“First comes the atrocity, then came the vanity.”
This week, I’m writing a meditation on David Brooks’s “Let’s All Feel Superior,” a 2011 NYTimes column about the vanity of commentators following the news of the Jerry Sandusky child sex abuse scandal. The vanity Brooks describes is a sort of indignation and outcry in which people make assumptions of how they would have intervened or done a lot better if they were involved in the situation. With regards to Sandusky, many commentators put themselves in head coach Joe Paterno’s shoes, and have a general attitude that “they would have taken action and stopped any sexual assaults.”
But most people don’t intervene, especially during the worst mankind has seen. The Holocaust and the Rwandan genocide are two examples noted by Brooks. The lack of intervention in the face of atrocity may happen for a variety of reasons. When horror happens, many suffer from the normalcy bias, in which when people find themselves in a horrifyingly unsettling situation, “they shut down and pretend everything is normal.” People also suffer from motivated blindness, a subconscious effort for people to not see things in their best interest to see. For example, machines tracked the eye movements of people shown pictures of sexual imagery, and subjects who were more uncomfortable with sex skipped over looking at uncomfortable sexual imagery.
Brooks even cites one psychological study at Penn State itself about people’s tendency to not intervene when they consciously know something is offensive. A 1999 study asked students whether they would say something if someone else made sexist comments around them. Half of the participants said they would, but when the researchers arranged for someone to say a sexist comment in their presence, only 16% of people said something. In psychology, this is the bystander effect, and is amplified if more and more people are around. In the most egregious and well-known case of the bystander effect, Kitty Genovese was stabbed to death in Queens, New York, with 38 witnesses watching who did nothing.
What lies behind this, however, is self-deception. “We attend to the facts we like and suppress the ones we don’t. We inflate our own virtues and predict we will behave more nobly than we actually do,” a universal blind spot in the human condition.
Moral systems are built to acknowledge this lapse in hypocrisy. Christianity, for example, believes that each person is a sinner, and that none are righteous. “Life was seen as an inner struggle against the selfish forces inside.” These moral systems, from religions to philosophies, “gave people categories with which to process savagery and scripts to follow when they confronted it.”

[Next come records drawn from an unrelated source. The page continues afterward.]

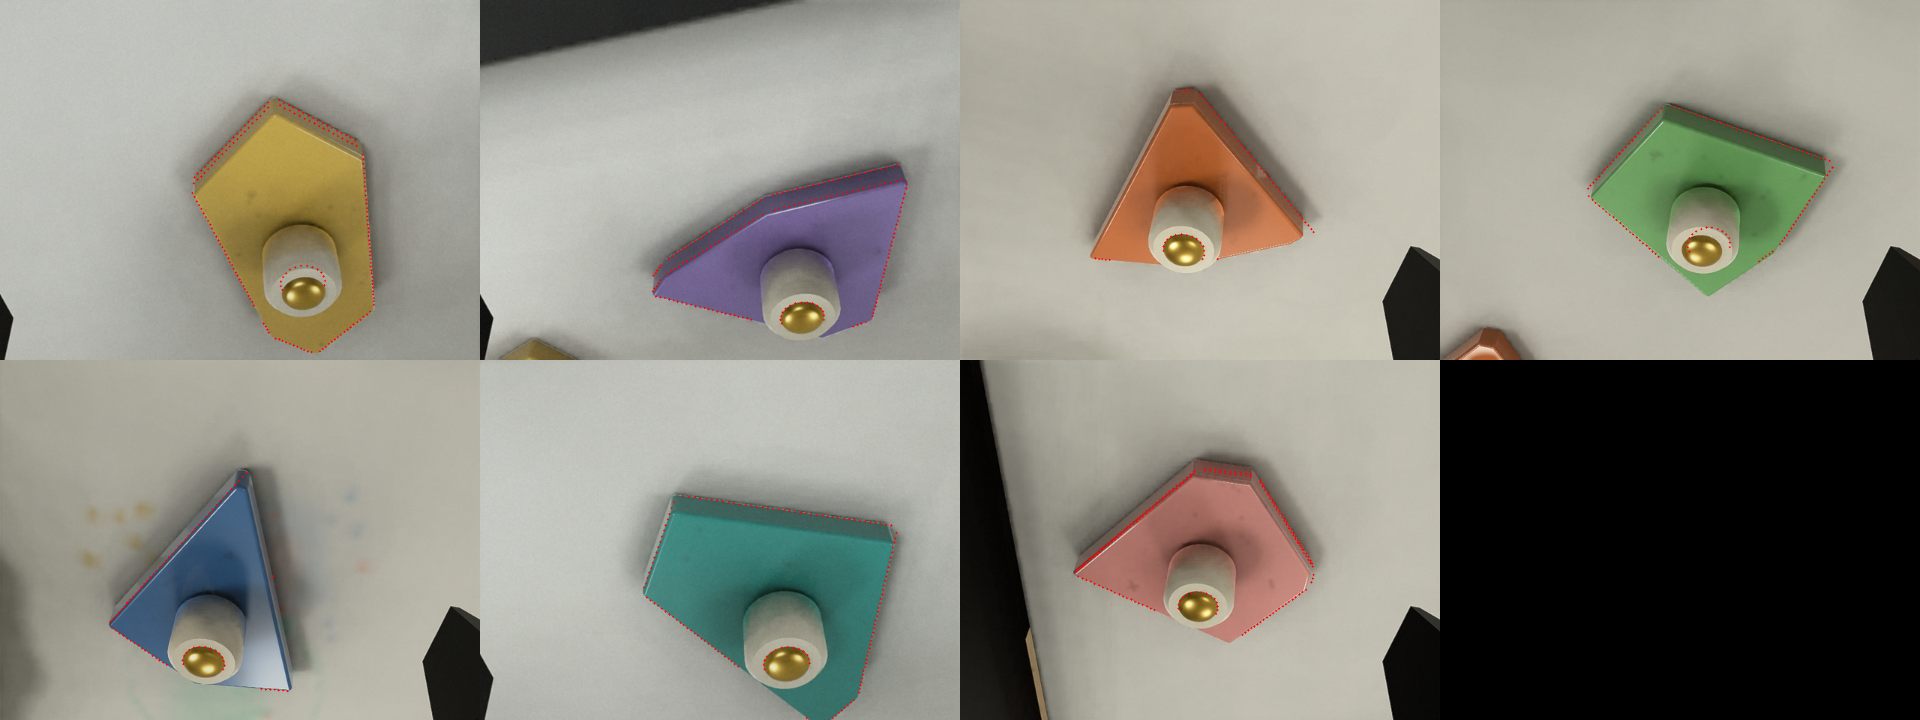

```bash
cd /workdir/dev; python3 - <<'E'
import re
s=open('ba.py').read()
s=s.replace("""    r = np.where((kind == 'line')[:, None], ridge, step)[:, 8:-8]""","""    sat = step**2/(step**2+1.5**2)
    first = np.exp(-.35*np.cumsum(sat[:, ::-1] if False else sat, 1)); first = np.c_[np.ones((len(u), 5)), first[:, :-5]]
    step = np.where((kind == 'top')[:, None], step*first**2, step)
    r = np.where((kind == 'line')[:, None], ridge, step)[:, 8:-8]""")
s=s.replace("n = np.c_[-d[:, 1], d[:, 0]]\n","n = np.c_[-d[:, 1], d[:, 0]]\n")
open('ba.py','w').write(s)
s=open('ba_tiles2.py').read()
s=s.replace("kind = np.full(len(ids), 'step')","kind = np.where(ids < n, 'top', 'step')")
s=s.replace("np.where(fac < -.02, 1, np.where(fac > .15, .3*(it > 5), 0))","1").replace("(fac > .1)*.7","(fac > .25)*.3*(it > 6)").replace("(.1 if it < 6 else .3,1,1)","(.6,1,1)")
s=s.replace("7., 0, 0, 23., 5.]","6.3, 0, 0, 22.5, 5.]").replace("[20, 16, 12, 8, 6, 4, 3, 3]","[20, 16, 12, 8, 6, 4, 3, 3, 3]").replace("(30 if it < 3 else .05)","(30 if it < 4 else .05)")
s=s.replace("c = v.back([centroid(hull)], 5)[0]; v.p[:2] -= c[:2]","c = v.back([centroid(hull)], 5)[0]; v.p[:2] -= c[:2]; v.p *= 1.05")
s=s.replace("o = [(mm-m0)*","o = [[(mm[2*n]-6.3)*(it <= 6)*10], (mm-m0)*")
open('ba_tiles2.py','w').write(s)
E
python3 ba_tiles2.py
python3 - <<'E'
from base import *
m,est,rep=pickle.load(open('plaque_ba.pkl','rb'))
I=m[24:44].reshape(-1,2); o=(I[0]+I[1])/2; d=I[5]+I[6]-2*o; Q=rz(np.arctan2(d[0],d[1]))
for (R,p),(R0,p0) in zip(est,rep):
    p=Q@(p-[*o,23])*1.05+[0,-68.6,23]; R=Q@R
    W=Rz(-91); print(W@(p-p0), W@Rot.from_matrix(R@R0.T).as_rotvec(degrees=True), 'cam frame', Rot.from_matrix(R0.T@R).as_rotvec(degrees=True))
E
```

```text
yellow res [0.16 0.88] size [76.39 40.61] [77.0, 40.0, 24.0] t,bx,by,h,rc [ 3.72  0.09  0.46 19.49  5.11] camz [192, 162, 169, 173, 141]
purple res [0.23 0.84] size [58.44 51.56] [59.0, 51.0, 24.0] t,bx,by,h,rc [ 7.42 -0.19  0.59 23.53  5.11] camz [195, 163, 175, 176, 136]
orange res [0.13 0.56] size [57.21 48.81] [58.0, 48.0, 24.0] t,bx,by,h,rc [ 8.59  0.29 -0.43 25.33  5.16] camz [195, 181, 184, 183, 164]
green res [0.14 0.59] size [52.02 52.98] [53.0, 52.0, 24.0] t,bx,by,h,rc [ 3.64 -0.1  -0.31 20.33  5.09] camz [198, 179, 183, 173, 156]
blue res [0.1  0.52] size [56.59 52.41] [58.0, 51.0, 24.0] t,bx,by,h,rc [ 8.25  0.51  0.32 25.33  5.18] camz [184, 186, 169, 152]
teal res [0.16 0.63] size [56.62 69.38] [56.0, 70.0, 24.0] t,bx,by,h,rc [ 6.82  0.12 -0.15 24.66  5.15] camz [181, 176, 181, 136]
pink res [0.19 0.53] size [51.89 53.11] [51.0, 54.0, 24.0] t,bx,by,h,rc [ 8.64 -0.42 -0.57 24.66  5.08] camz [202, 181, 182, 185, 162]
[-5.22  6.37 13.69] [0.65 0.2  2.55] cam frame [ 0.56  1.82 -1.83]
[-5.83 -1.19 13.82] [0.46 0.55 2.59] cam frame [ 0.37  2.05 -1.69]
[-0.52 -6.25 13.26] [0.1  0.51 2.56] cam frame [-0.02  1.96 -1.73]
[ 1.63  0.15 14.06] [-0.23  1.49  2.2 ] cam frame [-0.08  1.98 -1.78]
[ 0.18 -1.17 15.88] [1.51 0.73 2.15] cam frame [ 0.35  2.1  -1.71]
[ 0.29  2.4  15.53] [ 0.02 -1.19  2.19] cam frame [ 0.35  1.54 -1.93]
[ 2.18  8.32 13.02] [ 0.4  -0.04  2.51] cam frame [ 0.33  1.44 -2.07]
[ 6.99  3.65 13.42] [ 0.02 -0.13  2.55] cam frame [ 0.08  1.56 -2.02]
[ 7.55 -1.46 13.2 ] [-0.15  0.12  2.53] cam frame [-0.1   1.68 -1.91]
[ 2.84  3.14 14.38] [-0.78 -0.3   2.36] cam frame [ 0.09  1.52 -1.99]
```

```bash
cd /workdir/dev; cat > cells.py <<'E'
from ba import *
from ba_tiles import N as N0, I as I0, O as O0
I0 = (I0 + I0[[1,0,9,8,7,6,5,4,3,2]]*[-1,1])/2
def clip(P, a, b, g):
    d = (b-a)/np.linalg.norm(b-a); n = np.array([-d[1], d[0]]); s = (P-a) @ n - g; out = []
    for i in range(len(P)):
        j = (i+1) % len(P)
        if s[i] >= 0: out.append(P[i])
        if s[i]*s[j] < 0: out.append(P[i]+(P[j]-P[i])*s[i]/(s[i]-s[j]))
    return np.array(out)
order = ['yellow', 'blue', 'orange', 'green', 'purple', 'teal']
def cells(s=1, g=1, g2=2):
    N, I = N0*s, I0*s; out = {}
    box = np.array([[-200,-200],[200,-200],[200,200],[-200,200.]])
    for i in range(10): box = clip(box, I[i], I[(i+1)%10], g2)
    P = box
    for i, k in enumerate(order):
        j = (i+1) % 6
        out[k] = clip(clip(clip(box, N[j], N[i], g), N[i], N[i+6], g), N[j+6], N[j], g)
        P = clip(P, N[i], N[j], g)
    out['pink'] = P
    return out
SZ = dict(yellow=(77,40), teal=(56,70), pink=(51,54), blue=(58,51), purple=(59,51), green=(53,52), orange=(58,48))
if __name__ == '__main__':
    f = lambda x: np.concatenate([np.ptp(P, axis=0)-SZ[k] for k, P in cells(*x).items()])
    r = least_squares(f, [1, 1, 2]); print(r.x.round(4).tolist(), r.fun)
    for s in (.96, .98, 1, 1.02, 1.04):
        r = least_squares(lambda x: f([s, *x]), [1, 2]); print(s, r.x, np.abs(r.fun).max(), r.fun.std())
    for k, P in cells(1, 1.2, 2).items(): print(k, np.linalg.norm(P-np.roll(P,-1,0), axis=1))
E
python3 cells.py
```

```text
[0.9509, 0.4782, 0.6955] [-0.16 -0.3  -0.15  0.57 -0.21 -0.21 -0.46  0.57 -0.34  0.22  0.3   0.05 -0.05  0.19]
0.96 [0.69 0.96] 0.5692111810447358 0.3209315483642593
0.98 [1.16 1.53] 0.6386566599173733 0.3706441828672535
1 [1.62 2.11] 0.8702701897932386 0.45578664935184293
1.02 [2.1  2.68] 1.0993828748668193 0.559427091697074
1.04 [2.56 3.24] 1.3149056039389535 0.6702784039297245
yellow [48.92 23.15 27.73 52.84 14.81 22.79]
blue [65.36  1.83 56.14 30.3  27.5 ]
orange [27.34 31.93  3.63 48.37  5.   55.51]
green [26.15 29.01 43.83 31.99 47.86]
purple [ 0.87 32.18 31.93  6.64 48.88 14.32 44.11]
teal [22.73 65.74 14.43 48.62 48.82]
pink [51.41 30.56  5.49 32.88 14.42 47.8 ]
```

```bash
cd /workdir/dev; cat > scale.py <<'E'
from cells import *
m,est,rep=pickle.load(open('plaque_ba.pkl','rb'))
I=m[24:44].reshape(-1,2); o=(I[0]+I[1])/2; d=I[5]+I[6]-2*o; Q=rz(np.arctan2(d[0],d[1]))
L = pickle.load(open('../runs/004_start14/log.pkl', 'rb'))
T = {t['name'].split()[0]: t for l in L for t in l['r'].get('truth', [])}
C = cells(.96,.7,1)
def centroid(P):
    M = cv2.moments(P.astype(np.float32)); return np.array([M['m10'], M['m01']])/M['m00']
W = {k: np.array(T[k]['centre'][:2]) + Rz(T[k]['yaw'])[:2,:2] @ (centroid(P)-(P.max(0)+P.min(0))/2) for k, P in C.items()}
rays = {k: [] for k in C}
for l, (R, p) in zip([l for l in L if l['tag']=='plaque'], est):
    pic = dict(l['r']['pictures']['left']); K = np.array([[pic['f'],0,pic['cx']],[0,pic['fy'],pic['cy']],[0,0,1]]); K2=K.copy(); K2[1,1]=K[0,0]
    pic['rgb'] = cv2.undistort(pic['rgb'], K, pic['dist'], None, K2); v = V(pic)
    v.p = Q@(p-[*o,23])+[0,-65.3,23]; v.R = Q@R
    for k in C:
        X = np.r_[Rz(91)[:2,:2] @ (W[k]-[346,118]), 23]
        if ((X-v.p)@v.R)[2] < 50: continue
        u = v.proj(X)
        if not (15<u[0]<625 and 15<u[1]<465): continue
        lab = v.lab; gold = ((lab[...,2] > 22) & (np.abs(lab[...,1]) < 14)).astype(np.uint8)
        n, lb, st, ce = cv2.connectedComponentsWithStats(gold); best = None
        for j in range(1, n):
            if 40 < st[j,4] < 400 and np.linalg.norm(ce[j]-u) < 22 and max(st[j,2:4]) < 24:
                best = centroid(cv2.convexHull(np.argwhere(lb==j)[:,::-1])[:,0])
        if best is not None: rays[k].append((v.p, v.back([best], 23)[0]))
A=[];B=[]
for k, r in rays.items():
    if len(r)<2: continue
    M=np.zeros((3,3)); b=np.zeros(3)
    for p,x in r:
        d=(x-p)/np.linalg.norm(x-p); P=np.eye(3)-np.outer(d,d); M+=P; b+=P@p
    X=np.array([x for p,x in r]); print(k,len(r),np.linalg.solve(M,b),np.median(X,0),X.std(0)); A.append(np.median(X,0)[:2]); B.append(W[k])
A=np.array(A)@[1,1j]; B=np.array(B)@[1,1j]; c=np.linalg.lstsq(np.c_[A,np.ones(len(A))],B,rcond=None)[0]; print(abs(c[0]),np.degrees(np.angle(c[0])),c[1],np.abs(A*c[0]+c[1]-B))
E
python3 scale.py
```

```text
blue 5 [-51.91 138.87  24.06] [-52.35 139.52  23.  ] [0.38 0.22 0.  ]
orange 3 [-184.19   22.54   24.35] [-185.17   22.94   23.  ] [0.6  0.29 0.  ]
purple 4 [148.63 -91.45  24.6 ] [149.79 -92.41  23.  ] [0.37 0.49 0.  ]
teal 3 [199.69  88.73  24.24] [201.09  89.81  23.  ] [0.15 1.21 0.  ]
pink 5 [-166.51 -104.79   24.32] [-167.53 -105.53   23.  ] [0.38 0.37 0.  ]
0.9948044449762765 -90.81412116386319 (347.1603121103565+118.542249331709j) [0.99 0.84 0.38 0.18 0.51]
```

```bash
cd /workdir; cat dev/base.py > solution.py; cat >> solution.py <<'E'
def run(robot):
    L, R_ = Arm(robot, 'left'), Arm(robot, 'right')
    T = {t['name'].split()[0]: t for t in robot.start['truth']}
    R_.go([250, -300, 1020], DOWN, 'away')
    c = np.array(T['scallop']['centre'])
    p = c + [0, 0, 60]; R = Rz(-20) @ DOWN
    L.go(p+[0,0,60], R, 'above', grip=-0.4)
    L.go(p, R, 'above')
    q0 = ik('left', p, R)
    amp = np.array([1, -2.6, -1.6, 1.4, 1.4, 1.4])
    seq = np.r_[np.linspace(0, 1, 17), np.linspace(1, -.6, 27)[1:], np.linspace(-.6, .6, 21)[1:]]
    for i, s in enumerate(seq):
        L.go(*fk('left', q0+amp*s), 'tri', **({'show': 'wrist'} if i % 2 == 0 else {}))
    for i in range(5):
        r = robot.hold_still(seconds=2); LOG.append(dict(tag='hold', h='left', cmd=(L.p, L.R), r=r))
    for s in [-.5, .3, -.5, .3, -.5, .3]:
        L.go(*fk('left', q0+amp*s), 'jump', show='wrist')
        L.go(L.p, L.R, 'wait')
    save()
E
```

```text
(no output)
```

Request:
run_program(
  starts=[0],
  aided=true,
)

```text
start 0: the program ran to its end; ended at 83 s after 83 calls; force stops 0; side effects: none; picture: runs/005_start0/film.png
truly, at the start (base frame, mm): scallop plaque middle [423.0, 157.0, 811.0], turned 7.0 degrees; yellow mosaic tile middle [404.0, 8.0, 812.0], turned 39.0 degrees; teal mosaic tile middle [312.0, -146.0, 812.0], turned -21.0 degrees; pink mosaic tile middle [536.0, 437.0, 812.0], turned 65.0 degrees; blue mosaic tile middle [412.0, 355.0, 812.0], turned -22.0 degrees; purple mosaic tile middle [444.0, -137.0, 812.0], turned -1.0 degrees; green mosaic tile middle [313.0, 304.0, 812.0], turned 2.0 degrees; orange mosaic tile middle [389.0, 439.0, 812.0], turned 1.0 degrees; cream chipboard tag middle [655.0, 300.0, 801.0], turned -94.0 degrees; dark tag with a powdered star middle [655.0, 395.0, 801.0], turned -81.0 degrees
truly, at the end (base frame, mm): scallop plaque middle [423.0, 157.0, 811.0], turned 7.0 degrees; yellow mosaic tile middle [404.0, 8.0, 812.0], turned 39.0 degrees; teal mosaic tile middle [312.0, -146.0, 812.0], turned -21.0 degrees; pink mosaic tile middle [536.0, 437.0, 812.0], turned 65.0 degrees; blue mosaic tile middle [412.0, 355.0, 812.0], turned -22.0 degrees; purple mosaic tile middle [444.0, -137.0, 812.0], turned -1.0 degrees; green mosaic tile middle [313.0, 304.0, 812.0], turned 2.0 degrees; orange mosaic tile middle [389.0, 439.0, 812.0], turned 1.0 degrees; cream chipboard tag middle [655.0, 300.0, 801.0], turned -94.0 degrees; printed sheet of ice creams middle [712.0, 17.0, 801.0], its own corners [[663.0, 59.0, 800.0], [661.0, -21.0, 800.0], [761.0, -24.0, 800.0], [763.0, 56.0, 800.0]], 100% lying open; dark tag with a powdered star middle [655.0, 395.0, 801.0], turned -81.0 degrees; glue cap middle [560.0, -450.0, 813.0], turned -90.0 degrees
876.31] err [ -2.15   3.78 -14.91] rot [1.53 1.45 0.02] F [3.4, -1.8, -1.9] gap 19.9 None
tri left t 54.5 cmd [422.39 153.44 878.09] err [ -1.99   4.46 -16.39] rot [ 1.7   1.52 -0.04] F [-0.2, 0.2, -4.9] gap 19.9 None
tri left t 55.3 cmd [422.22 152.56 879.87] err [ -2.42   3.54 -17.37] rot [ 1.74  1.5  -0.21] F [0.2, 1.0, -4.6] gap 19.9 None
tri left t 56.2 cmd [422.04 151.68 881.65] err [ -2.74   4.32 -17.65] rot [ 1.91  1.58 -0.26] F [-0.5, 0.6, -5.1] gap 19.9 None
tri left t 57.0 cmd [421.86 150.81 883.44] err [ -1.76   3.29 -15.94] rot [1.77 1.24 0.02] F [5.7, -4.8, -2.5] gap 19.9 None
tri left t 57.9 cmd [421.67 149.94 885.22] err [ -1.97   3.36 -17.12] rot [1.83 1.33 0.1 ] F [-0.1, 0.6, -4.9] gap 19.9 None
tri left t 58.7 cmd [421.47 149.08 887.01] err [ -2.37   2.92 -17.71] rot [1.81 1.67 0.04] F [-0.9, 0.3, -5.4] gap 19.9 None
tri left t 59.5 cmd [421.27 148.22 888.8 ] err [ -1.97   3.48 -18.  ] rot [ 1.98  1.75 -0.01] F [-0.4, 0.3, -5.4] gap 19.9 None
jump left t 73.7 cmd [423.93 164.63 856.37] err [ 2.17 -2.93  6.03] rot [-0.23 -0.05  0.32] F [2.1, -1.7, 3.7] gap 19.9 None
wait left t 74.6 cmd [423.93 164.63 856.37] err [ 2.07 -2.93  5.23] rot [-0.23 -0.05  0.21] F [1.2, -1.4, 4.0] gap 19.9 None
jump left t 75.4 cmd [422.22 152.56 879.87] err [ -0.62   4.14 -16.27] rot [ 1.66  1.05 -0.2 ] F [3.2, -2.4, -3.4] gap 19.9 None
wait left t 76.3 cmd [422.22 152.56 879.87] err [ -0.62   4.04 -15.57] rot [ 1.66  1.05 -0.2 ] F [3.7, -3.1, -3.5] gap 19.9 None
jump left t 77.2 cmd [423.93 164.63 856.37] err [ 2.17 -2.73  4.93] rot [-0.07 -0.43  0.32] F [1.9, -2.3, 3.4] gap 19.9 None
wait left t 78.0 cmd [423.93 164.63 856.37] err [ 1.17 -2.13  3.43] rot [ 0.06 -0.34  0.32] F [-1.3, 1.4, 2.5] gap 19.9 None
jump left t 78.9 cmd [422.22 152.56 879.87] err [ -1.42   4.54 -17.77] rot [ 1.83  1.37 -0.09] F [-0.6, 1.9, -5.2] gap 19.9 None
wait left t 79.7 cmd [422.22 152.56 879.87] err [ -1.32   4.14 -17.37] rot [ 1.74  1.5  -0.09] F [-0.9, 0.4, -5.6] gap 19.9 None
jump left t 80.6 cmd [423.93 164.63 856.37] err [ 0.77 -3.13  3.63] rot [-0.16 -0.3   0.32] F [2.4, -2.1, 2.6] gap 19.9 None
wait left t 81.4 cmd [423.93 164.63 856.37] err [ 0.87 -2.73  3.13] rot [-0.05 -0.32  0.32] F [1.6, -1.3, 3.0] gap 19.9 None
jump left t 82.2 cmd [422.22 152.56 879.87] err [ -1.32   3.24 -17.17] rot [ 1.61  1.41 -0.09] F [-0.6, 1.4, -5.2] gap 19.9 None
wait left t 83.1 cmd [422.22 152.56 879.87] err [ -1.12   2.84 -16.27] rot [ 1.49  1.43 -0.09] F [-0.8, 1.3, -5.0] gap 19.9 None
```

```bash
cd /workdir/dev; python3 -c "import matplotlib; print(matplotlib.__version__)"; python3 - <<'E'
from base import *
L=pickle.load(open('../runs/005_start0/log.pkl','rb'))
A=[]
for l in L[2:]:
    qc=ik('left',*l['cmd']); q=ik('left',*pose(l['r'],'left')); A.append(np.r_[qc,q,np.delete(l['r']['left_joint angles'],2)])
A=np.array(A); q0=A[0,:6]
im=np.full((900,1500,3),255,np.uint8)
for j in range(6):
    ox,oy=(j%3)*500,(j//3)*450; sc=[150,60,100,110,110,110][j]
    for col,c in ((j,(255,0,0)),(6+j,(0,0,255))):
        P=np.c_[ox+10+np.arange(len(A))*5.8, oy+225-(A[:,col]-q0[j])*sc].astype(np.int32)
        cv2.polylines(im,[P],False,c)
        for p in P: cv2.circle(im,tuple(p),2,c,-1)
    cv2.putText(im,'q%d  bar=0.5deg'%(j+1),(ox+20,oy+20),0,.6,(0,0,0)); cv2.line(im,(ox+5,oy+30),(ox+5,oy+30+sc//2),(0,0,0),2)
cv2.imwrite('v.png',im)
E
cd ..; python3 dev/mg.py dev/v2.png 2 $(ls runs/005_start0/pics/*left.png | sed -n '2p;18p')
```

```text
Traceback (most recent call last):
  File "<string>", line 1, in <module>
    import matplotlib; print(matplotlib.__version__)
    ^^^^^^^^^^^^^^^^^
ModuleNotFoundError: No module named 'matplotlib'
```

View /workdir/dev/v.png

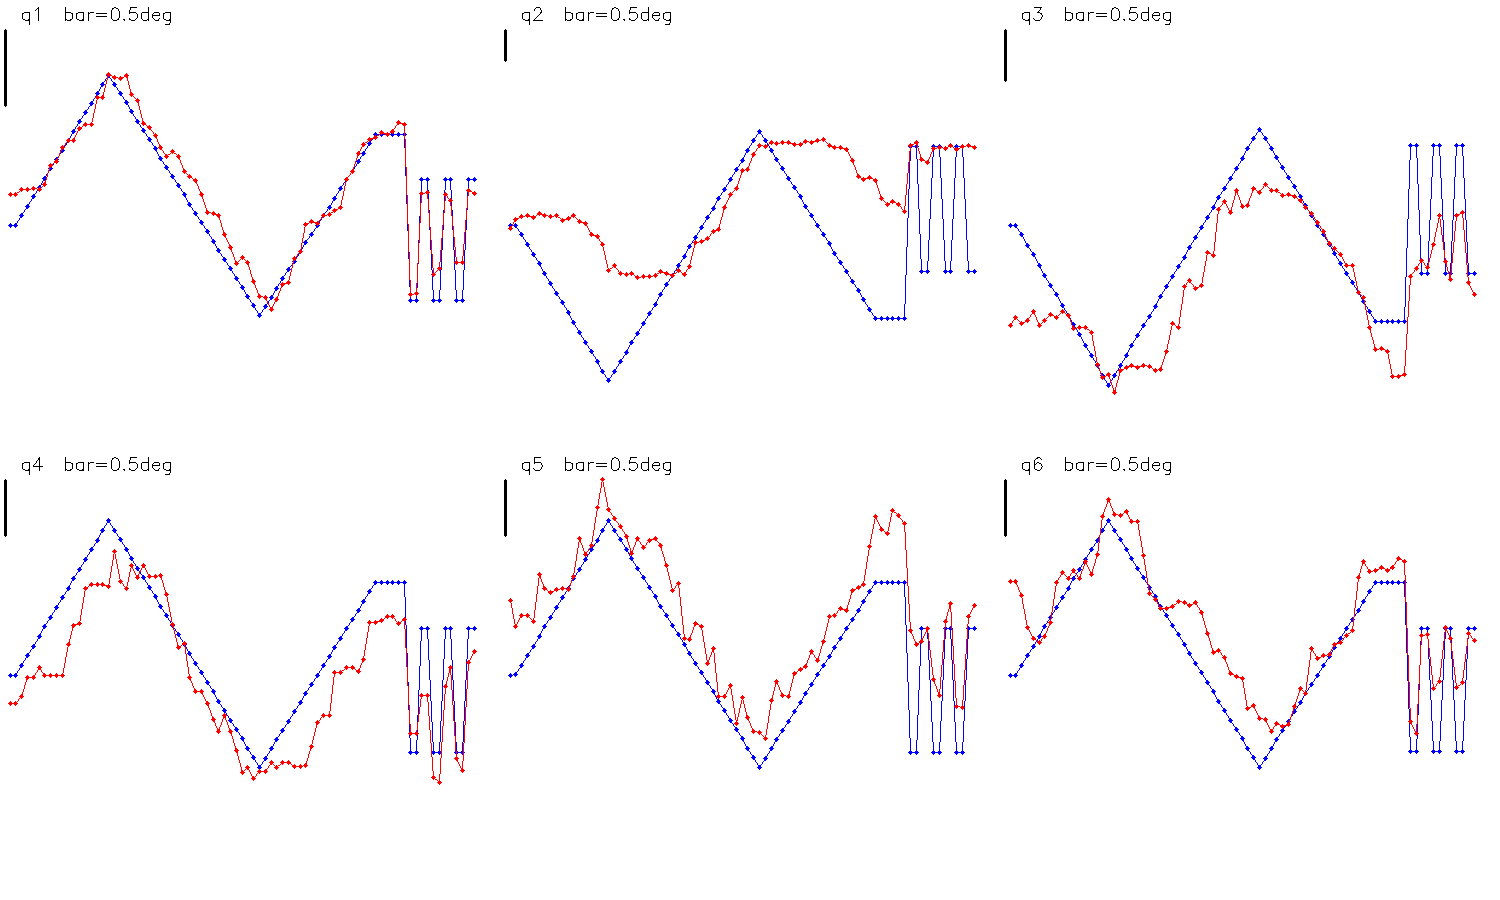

Now, however, Brooks argues that our society today has changed drastically from the days of the Puritans. “We live in a society oriented around our inner wonderfulness. So when something atrocious happens, people look for some artificial, outside force that must have caused it.” In the case of the Penn State child sex abuse scandal, the culture of college football was often that target. People often look for change, whether in law or in culture, to prevent anything as atrocious from happening again, yet history often repeats itself over and over. Commentators constantly cast blame on everyone involved in the Jerry Sandusky scandal “from the island of their own innocence.”
“Everyone gets to proudly ask: ‘How could they have let this happen?’”
At the very end of the article, Brooks redirects the question inwards to “how can we ourselves overcome our natural tendency to evade and self-deceive?” I’m relatively certain that a few years from today, we may look back at atrocities happening in Yemen or in Myanmar today and ask “how did we let this happen?” We asked the question after many scandals in our own country, especially with regards to the events that led up to the Great Recession. However, we have trouble asking it an always do, because “the most seductive evasion is the one that leads us to deny the underside of our own nature.”
Scrolling through the comments, the majority were of scathing nature towards Brooks for what was perceived as excusing coaches like Paterno or Mike McQueary, who could have stopped sexual assaults with a single 911 call. These very comments and mindset prove Brooks’s point. We love to be on a moral high horse because it soothes our vanity and distracts us from our own moral and ethical failings in our own lives.
I rarely agree with David Brooks and his politics, but in this case, I do. He may be wrong and I may be very wrong about the human condition, but look no further than a column published the same day by Joe Nocera, titled “Penn State’s Long Road Back.” Nocera details five steps Penn State had to take to reckon with their moral road back, and ends the article saying “the path to restoring [Penn State’s] values is clear. The question is whether Penn State has the moral spine to choose it.”
Similarly, Nocera was condemned in the comments section of this article for sitting on his moral high ground and vanity. Even if Nocera were right and his ideas were the best course of actions, the holier-than-thou superiority complex exhibited in the piece is condescending to a fault. In an ideal world, we can condemn and do our best to act on the atrocity without the vanity.
Personally, I have taken a huge step back from the villifying high horse I used to be on. I have learned that the human condition means everyone is capable of anything, no matter how good or how bad. I choose, in my articles, to build people up instead of condemning them for their mistakes. Frankly, a large part of this is because I can see myself being in the same situation as people I used to condemn for inaction or poor decision making. I am not in their arena. None of us are, and in the meantime, just reserving our condemnation and judgment is imperative.